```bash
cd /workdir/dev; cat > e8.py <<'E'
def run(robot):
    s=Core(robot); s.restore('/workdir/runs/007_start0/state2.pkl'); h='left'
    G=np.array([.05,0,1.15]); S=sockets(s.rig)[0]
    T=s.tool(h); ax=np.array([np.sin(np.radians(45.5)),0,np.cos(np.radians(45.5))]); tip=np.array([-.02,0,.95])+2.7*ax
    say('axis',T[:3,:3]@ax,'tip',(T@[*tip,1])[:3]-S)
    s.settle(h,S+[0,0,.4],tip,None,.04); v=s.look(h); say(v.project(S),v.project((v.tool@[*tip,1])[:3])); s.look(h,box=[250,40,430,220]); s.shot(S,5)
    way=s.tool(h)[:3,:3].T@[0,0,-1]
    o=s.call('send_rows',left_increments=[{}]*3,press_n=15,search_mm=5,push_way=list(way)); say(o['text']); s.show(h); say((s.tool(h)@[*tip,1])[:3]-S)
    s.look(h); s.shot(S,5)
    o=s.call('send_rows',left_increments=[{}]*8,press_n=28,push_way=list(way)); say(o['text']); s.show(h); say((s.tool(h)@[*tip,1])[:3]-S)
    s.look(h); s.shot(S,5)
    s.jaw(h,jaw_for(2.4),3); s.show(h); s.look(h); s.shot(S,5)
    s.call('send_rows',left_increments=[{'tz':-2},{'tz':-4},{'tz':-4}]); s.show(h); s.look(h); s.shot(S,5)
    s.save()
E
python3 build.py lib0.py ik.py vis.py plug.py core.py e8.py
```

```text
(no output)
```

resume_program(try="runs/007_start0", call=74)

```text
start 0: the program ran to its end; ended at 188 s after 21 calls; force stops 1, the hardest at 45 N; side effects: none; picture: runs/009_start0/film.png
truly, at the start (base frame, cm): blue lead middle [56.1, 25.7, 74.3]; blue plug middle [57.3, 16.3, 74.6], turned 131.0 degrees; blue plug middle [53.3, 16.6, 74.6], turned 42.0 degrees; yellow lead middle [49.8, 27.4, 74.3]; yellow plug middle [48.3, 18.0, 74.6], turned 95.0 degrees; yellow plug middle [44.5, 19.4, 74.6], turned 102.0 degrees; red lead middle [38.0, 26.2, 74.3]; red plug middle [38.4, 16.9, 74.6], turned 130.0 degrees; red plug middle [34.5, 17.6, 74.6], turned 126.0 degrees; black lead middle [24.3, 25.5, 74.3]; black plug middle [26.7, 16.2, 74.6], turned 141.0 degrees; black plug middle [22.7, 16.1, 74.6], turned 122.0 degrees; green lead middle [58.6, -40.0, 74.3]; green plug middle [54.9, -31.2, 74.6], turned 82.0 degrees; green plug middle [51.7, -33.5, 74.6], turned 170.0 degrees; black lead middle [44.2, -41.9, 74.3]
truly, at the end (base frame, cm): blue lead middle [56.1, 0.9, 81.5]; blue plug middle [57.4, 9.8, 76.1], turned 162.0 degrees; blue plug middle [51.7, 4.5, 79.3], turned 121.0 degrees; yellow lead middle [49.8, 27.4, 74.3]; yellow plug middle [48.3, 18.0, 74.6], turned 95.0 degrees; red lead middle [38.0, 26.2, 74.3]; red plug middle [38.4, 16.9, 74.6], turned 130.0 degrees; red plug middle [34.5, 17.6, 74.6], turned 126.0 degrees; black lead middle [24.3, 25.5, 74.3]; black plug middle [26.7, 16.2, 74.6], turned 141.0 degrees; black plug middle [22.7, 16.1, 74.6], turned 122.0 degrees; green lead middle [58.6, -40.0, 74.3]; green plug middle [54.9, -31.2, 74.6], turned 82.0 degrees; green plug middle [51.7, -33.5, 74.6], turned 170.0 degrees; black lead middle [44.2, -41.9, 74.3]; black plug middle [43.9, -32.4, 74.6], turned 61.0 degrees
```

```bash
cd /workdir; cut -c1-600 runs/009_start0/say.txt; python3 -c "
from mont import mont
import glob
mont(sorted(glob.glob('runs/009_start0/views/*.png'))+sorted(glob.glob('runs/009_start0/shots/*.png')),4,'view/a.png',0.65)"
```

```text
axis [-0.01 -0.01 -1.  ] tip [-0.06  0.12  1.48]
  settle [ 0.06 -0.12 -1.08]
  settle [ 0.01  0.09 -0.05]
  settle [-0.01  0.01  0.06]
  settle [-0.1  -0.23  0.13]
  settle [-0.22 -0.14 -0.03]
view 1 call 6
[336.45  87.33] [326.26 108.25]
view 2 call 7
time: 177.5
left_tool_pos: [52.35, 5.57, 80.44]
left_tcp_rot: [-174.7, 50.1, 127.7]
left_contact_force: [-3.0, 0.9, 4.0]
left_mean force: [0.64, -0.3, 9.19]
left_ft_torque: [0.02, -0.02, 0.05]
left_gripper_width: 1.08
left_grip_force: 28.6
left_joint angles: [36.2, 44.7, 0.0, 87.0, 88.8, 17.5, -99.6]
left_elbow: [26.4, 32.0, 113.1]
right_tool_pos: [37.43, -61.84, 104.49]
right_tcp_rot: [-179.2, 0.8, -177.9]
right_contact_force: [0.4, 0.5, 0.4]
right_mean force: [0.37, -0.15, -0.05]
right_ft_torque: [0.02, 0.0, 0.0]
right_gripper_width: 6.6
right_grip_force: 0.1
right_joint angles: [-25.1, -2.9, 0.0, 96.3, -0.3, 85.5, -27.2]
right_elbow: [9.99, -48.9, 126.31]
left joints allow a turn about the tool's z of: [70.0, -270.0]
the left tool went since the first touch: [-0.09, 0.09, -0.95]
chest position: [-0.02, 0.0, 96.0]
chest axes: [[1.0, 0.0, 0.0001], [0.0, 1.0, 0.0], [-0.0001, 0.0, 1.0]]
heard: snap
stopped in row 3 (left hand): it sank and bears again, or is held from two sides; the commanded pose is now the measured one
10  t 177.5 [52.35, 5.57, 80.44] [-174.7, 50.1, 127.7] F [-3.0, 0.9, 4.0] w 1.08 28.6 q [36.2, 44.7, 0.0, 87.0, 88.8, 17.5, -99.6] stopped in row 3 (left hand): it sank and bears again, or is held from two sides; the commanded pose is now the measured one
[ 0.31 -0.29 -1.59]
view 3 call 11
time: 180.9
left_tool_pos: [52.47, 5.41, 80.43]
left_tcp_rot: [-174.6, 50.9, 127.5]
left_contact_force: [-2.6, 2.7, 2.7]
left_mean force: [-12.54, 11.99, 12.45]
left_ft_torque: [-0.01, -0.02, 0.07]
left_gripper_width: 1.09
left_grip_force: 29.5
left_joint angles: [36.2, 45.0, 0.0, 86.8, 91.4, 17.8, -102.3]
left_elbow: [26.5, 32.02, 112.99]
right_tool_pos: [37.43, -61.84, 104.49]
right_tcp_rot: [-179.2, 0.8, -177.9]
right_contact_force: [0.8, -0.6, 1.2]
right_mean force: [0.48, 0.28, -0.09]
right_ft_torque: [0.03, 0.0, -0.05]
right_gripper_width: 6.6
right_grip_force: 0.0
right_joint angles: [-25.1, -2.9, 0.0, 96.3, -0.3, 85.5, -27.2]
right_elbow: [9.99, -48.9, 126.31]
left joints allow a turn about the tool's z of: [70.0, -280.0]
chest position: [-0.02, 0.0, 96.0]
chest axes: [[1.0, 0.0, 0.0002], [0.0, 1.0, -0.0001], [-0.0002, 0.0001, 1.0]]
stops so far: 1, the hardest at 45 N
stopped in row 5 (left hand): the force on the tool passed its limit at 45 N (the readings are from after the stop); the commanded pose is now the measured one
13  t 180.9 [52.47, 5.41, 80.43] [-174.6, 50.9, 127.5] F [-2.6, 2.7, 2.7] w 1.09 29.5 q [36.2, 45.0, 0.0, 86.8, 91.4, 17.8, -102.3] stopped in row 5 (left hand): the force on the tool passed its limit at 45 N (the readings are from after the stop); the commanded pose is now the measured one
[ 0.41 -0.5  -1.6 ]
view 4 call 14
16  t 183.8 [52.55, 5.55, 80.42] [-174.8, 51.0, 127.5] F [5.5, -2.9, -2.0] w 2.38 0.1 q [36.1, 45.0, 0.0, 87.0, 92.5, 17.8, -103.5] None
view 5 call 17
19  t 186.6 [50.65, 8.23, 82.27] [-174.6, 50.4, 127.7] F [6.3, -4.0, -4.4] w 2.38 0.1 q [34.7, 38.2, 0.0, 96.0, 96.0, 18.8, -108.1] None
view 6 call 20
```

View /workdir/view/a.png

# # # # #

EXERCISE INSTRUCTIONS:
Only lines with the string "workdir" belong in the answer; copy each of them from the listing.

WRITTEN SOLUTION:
cd /workdir/dev; cat > e8.py <<'E'
    s=Core(robot); s.restore('/workdir/runs/007_start0/state2.pkl'); h='left'
cd /workdir; cut -c1-600 runs/009_start0/say.txt; python3 -c "
View /workdir/view/a.png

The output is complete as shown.